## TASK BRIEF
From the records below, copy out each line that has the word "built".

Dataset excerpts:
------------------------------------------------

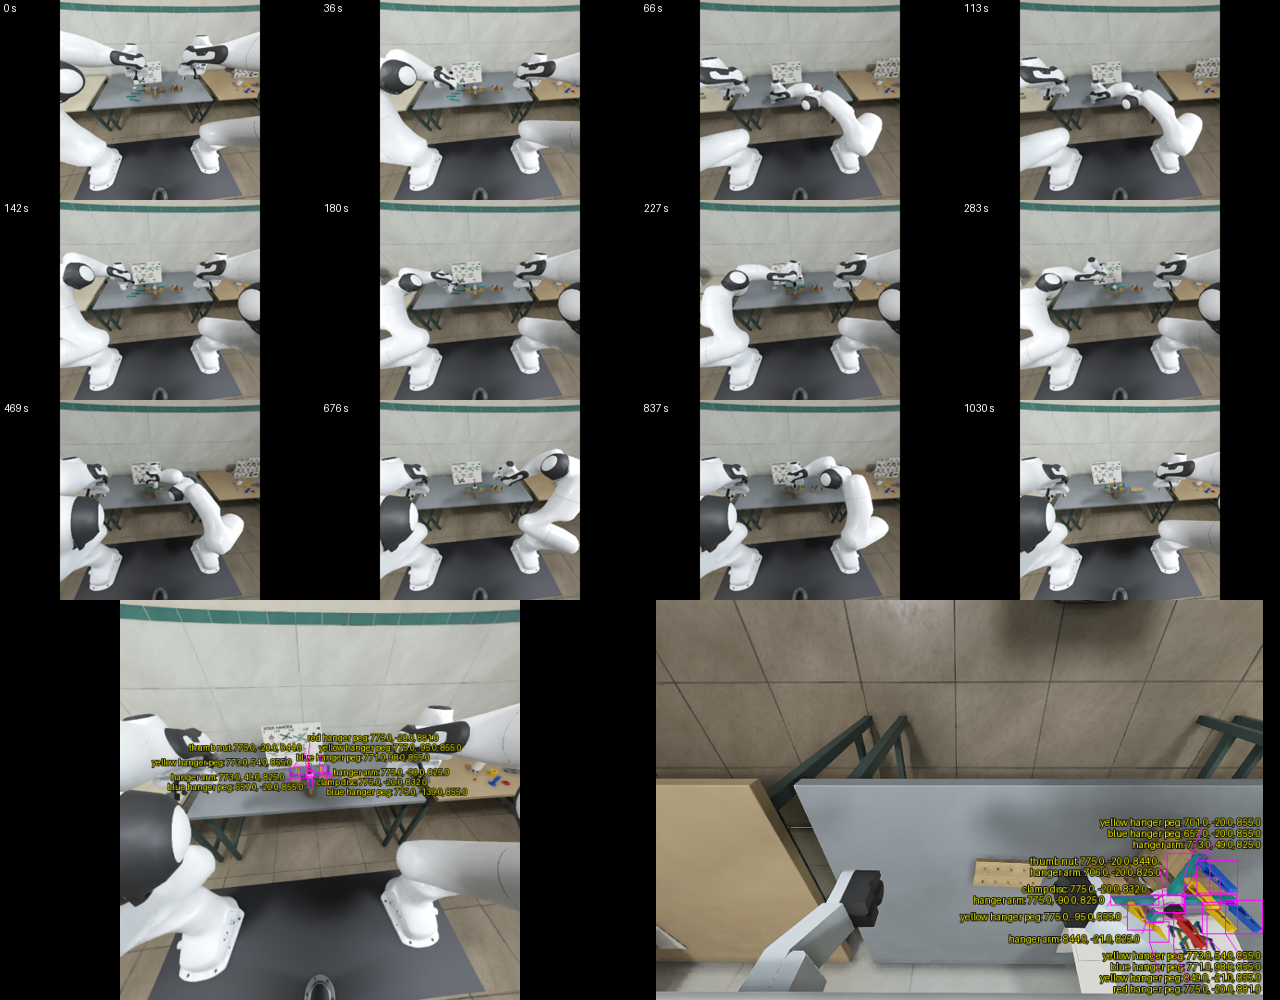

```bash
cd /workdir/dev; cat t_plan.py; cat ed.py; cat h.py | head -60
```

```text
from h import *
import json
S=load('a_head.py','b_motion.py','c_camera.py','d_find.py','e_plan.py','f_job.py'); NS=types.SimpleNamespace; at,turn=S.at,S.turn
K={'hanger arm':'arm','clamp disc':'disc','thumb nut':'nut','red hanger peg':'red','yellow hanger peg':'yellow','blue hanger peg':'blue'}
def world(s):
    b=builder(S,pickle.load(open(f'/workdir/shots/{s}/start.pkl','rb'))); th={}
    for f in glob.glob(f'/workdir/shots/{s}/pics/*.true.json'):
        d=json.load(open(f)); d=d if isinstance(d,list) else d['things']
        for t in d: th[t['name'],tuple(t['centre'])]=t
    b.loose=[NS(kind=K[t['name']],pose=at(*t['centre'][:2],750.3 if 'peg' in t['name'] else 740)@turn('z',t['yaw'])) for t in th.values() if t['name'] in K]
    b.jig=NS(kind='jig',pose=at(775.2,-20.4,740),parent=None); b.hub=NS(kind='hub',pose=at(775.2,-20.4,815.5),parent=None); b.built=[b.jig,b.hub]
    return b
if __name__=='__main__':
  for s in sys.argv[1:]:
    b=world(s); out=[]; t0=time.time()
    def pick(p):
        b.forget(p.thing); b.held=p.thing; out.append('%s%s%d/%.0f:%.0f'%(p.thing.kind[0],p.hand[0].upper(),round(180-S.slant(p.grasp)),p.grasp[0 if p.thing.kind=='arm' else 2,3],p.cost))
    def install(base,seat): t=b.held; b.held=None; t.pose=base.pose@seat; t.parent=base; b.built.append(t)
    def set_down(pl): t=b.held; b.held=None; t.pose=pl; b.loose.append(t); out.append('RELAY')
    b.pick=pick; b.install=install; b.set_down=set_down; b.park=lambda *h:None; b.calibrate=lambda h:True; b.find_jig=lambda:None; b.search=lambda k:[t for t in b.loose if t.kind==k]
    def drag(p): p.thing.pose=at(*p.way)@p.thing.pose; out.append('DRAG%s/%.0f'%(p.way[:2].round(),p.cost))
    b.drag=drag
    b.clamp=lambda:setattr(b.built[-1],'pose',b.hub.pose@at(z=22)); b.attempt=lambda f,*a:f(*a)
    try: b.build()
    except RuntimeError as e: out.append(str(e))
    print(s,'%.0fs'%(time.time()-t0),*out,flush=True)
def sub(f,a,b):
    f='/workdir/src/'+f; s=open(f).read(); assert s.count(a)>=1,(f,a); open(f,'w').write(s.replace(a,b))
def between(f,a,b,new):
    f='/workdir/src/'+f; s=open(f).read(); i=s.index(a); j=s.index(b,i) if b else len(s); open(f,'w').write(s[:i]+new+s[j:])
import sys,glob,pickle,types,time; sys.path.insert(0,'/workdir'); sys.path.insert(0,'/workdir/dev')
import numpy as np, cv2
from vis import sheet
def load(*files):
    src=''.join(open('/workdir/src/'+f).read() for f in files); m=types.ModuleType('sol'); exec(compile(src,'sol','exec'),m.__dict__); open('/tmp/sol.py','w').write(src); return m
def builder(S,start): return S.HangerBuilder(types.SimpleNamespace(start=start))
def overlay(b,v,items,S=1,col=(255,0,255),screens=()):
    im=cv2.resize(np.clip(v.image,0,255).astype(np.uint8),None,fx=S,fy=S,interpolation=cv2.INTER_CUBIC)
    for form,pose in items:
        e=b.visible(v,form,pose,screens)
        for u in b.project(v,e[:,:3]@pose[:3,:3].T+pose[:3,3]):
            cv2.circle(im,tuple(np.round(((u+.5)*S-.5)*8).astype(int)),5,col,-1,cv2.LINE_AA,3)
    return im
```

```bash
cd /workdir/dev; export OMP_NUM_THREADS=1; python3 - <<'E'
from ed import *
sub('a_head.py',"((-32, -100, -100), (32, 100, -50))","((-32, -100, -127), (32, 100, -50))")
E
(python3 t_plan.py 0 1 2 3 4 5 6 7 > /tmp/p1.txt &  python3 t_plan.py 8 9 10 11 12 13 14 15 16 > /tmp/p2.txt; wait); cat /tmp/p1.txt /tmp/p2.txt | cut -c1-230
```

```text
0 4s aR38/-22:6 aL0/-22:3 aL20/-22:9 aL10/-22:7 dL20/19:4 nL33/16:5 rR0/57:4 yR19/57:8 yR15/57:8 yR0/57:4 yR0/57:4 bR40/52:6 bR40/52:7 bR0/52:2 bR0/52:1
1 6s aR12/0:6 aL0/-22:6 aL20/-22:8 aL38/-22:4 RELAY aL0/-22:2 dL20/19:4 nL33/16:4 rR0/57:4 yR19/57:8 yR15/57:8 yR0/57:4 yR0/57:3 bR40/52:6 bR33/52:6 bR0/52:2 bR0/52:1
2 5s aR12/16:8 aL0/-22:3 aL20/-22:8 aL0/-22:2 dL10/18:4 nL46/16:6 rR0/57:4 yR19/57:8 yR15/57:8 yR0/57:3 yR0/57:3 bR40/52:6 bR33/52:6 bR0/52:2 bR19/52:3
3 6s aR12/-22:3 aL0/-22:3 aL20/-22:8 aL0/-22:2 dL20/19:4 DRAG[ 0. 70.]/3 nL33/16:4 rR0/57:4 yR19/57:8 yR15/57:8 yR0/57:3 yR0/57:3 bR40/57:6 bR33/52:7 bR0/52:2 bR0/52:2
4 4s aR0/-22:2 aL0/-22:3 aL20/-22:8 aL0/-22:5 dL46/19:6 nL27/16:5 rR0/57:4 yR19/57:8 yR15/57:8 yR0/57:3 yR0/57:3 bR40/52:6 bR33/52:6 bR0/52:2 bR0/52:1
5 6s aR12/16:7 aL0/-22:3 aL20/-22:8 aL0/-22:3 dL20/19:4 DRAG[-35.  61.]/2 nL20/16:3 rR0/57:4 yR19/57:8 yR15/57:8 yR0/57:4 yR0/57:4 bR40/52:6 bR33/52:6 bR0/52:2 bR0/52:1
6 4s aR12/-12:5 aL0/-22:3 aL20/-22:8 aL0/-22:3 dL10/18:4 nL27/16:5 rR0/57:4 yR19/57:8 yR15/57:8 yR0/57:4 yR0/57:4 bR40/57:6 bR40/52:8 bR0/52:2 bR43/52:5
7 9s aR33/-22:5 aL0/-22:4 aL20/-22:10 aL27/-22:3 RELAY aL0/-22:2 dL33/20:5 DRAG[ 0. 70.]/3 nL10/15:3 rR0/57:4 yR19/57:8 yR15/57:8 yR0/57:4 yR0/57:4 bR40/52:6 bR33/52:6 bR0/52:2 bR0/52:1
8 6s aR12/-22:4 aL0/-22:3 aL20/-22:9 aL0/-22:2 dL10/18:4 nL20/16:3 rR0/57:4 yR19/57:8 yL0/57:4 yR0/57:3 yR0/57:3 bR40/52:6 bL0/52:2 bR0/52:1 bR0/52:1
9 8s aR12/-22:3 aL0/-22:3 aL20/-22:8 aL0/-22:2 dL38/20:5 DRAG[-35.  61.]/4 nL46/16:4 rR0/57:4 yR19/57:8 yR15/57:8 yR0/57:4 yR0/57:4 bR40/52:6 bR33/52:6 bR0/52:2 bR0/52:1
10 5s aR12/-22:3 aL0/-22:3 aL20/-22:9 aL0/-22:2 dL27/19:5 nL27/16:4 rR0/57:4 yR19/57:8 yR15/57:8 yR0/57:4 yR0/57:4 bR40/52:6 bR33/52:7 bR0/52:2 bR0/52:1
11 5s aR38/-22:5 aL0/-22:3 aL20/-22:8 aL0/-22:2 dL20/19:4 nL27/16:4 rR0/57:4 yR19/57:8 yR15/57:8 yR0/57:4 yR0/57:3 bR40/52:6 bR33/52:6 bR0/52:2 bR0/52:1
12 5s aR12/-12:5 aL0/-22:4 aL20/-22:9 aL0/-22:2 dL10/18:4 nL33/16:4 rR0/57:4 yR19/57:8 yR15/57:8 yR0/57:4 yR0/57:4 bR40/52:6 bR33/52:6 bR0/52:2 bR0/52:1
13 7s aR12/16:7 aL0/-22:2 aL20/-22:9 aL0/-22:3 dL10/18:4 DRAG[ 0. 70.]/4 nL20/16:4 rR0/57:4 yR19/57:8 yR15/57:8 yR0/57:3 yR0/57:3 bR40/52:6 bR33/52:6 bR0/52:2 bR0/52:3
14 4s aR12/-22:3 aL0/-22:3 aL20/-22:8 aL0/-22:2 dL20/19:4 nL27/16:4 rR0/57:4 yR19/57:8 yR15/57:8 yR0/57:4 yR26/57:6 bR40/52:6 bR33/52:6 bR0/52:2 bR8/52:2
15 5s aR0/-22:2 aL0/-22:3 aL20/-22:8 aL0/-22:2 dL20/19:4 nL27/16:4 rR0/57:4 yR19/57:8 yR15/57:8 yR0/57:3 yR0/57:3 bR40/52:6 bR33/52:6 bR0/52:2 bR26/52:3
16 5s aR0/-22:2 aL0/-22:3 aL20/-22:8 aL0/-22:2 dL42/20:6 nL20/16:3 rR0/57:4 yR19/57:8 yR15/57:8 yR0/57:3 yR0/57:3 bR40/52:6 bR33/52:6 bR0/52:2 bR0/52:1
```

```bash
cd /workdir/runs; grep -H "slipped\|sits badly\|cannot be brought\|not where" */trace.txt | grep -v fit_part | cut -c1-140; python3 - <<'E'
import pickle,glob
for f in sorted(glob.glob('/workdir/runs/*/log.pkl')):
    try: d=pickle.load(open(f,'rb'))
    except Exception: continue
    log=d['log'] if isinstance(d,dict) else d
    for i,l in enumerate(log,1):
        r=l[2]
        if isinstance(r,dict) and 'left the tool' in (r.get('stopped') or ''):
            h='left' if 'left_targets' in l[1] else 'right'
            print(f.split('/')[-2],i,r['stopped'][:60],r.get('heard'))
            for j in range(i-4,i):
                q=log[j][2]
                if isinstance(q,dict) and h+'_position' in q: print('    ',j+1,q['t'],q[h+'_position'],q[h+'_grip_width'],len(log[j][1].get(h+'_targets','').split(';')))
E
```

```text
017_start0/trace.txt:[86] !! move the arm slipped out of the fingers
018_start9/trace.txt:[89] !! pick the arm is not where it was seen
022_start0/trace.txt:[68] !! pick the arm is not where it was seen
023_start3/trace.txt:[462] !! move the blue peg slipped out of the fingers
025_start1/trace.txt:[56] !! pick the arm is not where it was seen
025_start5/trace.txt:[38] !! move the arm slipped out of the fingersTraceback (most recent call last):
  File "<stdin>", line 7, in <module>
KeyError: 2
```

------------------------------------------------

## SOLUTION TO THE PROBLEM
    b.jig=NS(kind='jig',pose=at(775.2,-20.4,740),parent=None); b.hub=NS(kind='hub',pose=at(775.2,-20.4,815.5),parent=None); b.built=[b.jig,b.hub]
    def install(base,seat): t=b.held; b.held=None; t.pose=base.pose@seat; t.parent=base; b.built.append(t)
    b.clamp=lambda:setattr(b.built[-1],'pose',b.hub.pose@at(z=22)); b.attempt=lambda f,*a:f(*a)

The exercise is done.